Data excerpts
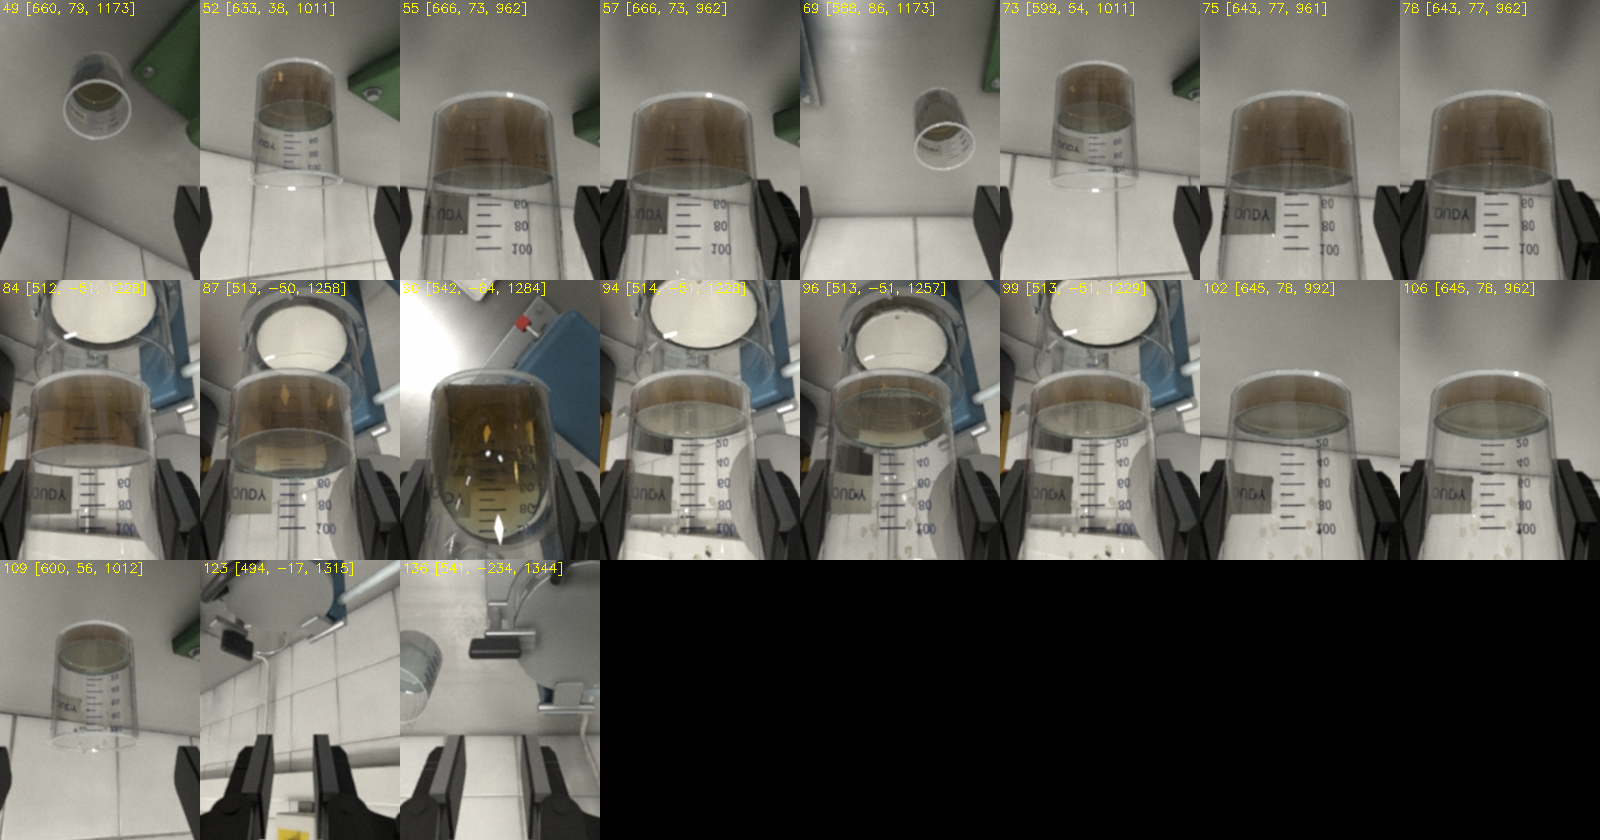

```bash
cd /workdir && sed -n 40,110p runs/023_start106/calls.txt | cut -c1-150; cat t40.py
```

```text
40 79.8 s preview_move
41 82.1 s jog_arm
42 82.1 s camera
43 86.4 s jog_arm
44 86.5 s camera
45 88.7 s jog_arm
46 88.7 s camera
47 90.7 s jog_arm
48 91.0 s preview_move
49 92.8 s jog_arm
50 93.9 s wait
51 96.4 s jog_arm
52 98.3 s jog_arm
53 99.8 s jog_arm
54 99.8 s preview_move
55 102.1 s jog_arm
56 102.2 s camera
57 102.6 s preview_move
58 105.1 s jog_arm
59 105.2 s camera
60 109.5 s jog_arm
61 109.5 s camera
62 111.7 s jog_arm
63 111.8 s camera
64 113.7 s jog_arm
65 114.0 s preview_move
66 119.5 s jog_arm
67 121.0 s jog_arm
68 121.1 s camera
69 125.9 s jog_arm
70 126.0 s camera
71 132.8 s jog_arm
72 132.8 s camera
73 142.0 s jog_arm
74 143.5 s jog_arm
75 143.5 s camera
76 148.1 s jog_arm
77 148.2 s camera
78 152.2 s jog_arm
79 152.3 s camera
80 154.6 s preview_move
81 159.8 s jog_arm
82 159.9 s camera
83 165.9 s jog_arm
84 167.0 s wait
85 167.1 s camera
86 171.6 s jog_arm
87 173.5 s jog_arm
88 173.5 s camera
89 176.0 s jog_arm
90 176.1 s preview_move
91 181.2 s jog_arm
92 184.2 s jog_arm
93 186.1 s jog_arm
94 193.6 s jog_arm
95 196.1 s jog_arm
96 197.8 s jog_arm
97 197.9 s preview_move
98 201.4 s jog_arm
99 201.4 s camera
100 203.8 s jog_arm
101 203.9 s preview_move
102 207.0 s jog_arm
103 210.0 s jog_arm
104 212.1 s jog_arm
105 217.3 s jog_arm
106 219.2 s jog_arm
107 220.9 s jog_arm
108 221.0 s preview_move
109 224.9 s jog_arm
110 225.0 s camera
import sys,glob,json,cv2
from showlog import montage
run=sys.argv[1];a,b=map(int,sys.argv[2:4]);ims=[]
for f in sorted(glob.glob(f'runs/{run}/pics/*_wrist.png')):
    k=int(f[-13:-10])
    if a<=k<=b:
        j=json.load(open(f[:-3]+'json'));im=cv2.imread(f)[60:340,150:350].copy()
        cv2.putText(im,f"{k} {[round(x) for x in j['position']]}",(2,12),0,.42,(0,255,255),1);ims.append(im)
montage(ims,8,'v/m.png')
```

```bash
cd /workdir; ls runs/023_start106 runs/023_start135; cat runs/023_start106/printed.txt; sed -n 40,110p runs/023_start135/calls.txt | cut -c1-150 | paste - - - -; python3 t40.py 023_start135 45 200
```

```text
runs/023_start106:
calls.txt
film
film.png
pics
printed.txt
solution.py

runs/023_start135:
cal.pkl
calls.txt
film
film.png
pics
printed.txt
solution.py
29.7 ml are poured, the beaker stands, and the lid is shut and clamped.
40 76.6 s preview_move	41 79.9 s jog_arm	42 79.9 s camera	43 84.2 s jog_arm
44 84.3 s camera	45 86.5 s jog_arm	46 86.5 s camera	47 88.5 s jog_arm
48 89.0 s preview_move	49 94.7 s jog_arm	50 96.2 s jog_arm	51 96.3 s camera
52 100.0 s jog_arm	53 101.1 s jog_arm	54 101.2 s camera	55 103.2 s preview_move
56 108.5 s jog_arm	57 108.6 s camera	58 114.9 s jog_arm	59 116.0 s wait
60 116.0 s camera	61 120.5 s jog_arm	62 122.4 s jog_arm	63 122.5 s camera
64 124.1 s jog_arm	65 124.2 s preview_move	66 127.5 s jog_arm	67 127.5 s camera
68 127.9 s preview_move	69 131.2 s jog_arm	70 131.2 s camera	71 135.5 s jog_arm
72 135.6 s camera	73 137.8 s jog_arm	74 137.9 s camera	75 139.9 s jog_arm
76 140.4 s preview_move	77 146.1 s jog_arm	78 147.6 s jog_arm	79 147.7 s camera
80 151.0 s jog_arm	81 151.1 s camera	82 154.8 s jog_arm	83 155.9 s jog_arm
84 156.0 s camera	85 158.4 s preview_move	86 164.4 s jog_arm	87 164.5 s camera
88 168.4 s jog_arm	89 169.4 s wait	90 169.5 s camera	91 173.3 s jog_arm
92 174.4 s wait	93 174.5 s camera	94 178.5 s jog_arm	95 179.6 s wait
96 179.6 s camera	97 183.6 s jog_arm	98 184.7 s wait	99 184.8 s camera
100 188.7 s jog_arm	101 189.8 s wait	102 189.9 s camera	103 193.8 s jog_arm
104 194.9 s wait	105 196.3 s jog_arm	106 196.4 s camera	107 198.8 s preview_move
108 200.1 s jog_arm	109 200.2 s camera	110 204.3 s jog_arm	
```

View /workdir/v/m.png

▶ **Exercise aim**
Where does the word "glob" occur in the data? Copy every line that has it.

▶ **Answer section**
import sys,glob,json,cv2
for f in sorted(glob.glob(f'runs/{run}/pics/*_wrist.png')):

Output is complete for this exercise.